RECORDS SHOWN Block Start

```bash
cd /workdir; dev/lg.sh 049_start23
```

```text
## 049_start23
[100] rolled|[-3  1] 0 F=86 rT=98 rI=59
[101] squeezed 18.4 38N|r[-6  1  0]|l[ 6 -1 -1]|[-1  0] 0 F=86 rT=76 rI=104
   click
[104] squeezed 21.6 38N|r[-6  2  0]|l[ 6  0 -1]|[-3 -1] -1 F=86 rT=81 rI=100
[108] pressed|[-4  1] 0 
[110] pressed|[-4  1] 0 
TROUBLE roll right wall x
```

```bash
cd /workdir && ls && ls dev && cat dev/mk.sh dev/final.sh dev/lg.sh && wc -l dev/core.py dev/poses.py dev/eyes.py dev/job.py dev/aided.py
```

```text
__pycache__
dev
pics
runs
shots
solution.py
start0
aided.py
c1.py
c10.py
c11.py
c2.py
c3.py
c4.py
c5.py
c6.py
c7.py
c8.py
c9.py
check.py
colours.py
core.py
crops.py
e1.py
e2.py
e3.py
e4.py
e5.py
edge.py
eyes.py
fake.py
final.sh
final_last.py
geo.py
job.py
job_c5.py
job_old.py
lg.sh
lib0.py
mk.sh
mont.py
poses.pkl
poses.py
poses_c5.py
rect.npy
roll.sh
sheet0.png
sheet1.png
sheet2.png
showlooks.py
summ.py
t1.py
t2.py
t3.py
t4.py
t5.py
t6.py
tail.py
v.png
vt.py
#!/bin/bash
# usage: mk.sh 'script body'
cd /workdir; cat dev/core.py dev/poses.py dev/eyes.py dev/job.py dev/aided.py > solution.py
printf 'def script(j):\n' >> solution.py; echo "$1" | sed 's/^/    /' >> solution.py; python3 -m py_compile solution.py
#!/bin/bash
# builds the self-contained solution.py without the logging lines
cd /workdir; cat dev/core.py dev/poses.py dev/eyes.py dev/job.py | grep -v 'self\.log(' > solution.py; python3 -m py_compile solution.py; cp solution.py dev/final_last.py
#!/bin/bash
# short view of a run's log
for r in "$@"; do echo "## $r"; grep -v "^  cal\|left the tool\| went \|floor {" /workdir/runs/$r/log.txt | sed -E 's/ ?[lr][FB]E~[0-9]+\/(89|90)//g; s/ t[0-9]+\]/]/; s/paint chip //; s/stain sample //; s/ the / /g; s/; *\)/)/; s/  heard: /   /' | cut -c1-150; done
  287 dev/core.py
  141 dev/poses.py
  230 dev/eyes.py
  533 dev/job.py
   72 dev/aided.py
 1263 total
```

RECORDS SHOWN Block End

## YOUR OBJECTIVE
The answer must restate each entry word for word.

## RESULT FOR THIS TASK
```bash
cd /workdir; dev/lg.sh 049_start23
```

```text
## 049_start23
[100] rolled|[-3  1] 0 F=86 rT=98 rI=59
[101] squeezed 18.4 38N|r[-6  1  0]|l[ 6 -1 -1]|[-1  0] 0 F=86 rT=76 rI=104
   click
[104] squeezed 21.6 38N|r[-6  2  0]|l[ 6  0 -1]|[-3 -1] -1 F=86 rT=81 rI=100
[108] pressed|[-4  1] 0 
[110] pressed|[-4  1] 0 
TROUBLE roll right wall x
```

```bash
cd /workdir && ls && ls dev && cat dev/mk.sh dev/final.sh dev/lg.sh && wc -l dev/core.py dev/poses.py dev/eyes.py dev/job.py dev/aided.py
```

```text
__pycache__
dev
pics
runs
shots
solution.py
start0
aided.py
c1.py
c10.py
c11.py
c2.py
c3.py
c4.py
c5.py
c6.py
c7.py
c8.py
c9.py
check.py
colours.py
core.py
crops.py
e1.py
e2.py
e3.py
e4.py
e5.py
edge.py
eyes.py
fake.py
final.sh
final_last.py
geo.py
job.py
job_c5.py
job_old.py
lg.sh
lib0.py
mk.sh
mont.py
poses.pkl
poses.py
poses_c5.py
rect.npy
roll.sh
sheet0.png
sheet1.png
sheet2.png
showlooks.py
summ.py
t1.py
t2.py
t3.py
t4.py
t5.py
t6.py
tail.py
v.png
vt.py
#!/bin/bash
# usage: mk.sh 'script body'
cd /workdir; cat dev/core.py dev/poses.py dev/eyes.py dev/job.py dev/aided.py > solution.py
printf 'def script(j):\n' >> solution.py; echo "$1" | sed 's/^/    /' >> solution.py; python3 -m py_compile solution.py
#!/bin/bash
# builds the self-contained solution.py without the logging lines
cd /workdir; cat dev/core.py dev/poses.py dev/eyes.py dev/job.py | grep -v 'self\.log(' > solution.py; python3 -m py_compile solution.py; cp solution.py dev/final_last.py
#!/bin/bash
# short view of a run's log
for r in "$@"; do echo "## $r"; grep -v "^  cal\|left the tool\| went \|floor {" /workdir/runs/$r/log.txt | sed -E 's/ ?[lr][FB]E~[0-9]+\/(89|90)//g; s/ t[0-9]+\]/]/; s/paint chip //; s/stain sample //; s/ the / /g; s/; *\)/)/; s/  heard: /   /' | cut -c1-150; done
  287 dev/core.py
  141 dev/poses.py
  230 dev/eyes.py
  533 dev/job.py
   72 dev/aided.py
 1263 total
```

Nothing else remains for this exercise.